A Business' Impact Of Historical Data On Decision-Making

 

Corporations are constantly faced with decisions that will have long-term implications. These include investing in new technology, entering new markets, or acquiring other firms. To make such decisions effectively, executives need to understand how their company has performed historically, as this information can be used as a benchmark for current and future decisions.

Indicates opportunities for growth

By tracking the company's database, executives can see which areas of the business are growing and which ones need to be expanded or restructured.
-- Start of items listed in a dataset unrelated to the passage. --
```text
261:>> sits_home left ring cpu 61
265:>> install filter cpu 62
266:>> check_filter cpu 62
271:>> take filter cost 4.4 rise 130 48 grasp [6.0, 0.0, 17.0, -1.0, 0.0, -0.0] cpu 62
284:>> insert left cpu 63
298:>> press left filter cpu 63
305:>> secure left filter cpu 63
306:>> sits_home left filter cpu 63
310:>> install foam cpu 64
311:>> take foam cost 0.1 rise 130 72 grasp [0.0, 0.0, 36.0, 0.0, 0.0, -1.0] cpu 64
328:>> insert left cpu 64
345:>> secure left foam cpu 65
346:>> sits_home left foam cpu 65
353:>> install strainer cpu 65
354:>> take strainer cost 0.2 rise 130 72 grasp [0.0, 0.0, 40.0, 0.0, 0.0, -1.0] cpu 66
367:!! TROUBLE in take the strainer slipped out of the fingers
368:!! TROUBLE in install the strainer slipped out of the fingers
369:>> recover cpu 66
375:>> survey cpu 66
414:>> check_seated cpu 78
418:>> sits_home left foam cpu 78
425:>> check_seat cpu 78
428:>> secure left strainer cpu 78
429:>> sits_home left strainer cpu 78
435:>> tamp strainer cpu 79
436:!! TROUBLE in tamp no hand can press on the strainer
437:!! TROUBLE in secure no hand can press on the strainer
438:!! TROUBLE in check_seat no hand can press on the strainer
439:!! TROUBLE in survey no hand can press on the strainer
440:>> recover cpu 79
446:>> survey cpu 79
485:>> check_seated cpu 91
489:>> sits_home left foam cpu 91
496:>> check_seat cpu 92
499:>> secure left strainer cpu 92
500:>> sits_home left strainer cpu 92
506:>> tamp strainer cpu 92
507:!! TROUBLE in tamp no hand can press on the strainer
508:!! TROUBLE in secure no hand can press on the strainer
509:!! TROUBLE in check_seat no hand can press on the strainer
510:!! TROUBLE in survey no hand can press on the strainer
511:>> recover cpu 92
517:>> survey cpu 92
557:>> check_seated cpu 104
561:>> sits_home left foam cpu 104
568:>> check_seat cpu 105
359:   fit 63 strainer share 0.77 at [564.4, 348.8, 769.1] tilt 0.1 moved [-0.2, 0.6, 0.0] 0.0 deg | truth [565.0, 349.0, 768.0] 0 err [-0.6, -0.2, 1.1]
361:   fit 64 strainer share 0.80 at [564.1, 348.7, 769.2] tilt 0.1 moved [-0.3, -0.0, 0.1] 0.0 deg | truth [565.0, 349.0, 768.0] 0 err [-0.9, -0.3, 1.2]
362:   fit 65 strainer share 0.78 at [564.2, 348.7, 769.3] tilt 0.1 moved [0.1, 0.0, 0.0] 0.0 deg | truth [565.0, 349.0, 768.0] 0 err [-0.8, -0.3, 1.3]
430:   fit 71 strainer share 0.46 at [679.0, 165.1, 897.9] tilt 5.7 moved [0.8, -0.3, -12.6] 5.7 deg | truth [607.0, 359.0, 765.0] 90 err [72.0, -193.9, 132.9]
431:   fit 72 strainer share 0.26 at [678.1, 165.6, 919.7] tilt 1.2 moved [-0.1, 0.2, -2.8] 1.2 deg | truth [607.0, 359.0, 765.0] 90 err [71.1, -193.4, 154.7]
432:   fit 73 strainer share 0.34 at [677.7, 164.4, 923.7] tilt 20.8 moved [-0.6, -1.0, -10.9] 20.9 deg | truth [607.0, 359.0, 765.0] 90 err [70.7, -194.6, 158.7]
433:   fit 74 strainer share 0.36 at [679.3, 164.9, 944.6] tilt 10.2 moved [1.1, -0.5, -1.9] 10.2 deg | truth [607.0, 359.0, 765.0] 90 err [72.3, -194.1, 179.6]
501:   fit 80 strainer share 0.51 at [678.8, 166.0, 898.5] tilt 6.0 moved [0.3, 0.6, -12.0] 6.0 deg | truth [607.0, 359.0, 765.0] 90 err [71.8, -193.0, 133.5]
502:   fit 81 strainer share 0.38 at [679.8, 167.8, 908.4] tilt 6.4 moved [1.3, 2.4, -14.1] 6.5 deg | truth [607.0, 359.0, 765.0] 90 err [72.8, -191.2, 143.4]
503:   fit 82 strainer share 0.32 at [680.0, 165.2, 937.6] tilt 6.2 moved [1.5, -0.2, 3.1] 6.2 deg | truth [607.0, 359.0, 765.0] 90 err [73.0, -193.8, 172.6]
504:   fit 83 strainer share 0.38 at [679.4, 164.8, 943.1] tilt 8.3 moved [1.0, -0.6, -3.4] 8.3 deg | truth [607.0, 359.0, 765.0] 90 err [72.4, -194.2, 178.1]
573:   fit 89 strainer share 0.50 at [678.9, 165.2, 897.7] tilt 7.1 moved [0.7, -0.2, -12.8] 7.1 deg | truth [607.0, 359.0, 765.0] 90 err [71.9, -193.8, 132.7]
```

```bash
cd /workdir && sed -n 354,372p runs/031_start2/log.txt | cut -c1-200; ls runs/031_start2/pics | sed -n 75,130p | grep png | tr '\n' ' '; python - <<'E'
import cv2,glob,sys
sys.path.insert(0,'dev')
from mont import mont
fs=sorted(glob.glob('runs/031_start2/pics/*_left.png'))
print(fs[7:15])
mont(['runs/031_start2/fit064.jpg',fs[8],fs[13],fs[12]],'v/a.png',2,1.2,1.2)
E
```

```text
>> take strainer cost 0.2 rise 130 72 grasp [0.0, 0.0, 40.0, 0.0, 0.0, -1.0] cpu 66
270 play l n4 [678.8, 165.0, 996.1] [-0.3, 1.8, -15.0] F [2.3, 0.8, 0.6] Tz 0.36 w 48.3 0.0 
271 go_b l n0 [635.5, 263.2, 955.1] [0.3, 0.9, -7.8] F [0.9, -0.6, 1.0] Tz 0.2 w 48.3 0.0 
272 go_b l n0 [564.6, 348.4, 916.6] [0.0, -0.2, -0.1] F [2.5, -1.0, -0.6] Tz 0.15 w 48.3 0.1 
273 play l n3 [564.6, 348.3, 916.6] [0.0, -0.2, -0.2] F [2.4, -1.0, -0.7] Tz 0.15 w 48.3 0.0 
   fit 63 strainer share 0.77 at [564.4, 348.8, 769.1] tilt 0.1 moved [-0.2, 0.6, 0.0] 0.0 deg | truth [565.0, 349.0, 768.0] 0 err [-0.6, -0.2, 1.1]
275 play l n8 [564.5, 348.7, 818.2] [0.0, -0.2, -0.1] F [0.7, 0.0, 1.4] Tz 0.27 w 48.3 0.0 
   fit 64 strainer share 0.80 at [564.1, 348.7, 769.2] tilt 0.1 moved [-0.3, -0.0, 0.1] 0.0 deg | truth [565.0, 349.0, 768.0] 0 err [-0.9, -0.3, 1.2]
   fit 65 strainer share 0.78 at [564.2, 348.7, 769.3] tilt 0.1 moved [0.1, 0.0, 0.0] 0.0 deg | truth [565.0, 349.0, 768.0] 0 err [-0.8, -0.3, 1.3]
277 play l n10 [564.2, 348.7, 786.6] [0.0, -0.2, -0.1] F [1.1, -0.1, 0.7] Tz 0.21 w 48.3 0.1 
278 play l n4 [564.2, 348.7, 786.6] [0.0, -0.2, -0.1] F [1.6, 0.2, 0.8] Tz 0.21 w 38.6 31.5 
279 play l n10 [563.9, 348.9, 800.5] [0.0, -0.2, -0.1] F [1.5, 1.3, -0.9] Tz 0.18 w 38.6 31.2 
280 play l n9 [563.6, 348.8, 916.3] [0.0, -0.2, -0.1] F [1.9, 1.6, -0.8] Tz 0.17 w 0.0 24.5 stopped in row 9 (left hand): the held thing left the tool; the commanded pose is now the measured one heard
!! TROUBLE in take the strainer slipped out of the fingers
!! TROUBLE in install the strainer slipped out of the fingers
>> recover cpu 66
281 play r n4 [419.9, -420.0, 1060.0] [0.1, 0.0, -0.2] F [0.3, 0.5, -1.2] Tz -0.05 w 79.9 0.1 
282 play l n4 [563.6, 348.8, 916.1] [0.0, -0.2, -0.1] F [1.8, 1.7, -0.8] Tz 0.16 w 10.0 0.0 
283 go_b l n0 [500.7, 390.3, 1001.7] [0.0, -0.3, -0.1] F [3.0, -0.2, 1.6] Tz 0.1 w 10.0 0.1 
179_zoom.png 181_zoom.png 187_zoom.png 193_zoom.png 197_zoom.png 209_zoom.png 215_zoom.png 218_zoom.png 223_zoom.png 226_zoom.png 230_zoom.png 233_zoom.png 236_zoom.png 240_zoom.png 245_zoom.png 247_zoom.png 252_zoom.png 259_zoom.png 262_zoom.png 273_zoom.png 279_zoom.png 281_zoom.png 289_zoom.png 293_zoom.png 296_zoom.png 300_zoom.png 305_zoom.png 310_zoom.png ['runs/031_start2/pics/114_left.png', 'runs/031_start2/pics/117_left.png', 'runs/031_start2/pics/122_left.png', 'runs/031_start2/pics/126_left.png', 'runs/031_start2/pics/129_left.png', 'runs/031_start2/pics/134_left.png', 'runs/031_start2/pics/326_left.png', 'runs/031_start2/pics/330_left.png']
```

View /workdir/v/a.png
This allows them to decide where they want to focus their attention and how they want to allocate resources. For example, suppose a particular region has successfully promoted small business ideas for kids that require minimal direct human interaction (like online tutorials or digital products) .

Change is an unavoidable truth in business, and the ability to adapt is one of the most critical skills company leaders can have. For example, the current chairman of SMRT, Seah Moon Ming, who trained as an engineer and has had to transition from a technical role to one of management and leadership, embracing change has allowed him to grow better, develop and step into more challenging roles. He uses historical data to make decisions to predict future outcomes based on past trends. He knows where they have been, where they are now, and where they might go in the future. This helps him indicate opportunities for growth in areas such as customer service, product development, and staff training.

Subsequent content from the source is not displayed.